Other examples of objects of an event
- the value of a comparable ticket for a concert
- the value of green fees, cart rental, and meal at a golf tournament
Our charity plans to offer door prizes and baseball caps at our next fundraising event. Do all these benefits have to be treated as an advantage?
Short answer
Yes.
Long answer
The value of any complementary benefits provided to participants for attending the event (for example, caps and pens) and the value of door prizes that all attendees are eligible for will be viewed as an advantage unless the aggregate value of such items, per ticket sold, does not exceed the de minimis threshold—that is, the lesser of 10 per cent of the ticket price or $75.
Therefore, for the purpose of establishing the eligible amount, that is the amount of the official donation receipt, your charity needs to combine and average out across all participants the value of all the benefits.
How does our charity determine the eligible amount of the gift?
Short answer
Your charity can issue an official donation receipt for only the “eligible” amount of the gift. This is the fair market value of the gift minus the fair market value of the advantage.
Example
A donor donates $5,000 to a registered charity.
- As a thank you, the registered charity gives the donor a $250 hotel stay.
- The eligible amount of the gift is calculated as follows:
- The fair market value of the property transferred to the charity $5,000
- Less the fair market value of the advantage to the donor $ (250)
- Equals the eligible amount of the gift $4,750
- The fair market value of the property transferred to the charity $5,000
Although the $250 is less than 10 per cent of $5,000, the de minimis threshold still applies, since the amount is more than $75.
Long answer
- If there is no advantage to the donor or if the advantage is of a de minimis amount, the eligible amount will be the same as the donation amount (and it is not a split-receipting situation).
- If there is an advantage to the donor, the amount of the gift is not the same as the amount that appears on the official donation receipt (and it is a split-receipting situation).
Note
When completing this calculation, a charity must keep in mind the concept of the “intention to make a gift” threshold.
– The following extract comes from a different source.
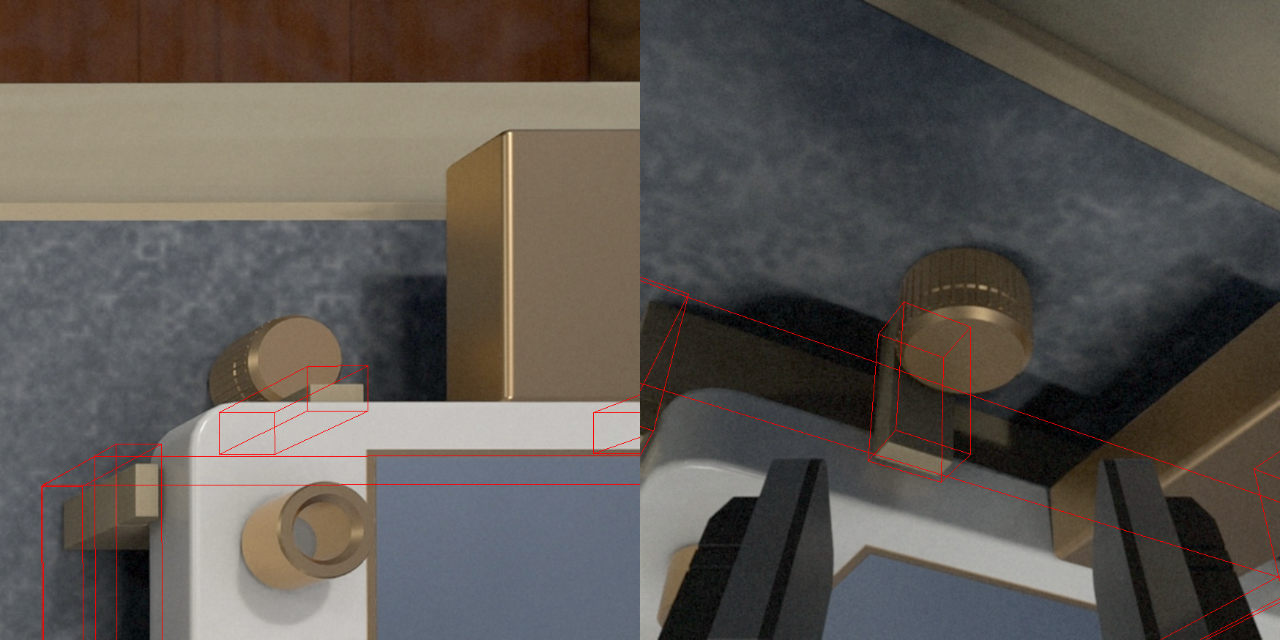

In order to meet this threshold, the amount of the advantage received by the donor cannot exceed 80 per cent of the fair market value of the total property transferred. And the advantage received by the donor must not exceed the de minimis amount.
In split receipting, what is the “intention to make a gift” threshold?
Short answer
When a donor has received an advantage in return for his or her gift to a registered charity, in order for the donation to qualify for an official donation tax receipt, the gift must meet what is called the “intention to make a gift” threshold.
In order to meet this threshold, the amount of the advantage received by the donor cannot exceed 80 per cent of the fair market value of the total property transferred.
Example
A donor gives a charity $200 and receives in return dinner theatre tickets worth $175.
- The intention to make a gift threshold is $160 (80 per cent of $200)
- The tickets, which have a fair market value of $175, exceed the threshold ($160) by $15.
- Therefore, the gift is not eligible for an official donation tax receipt.
What is the general principle on receipting of donations of services?
Short answer
Contributions of services (that is, time, skills, or effort) do not qualify as gifts. At law, in order for there to be a gift, there must be a transfer of property; services do not involve such a transfer.
Long answer
A charity can, however, pay for services rendered and later accept the return of all or a portion of the payment as a gift, provided it is returned voluntarily. This is often referred to as a cheque exchange. In such a case, a charity should make sure that it keeps a copy of the invoice issued by the service provider. The invoice and cheque exchange not only ensure that the charity is receipting a gift of property, but they also create an audit trail, as the donor must account for the taxable income either as remuneration or as business income.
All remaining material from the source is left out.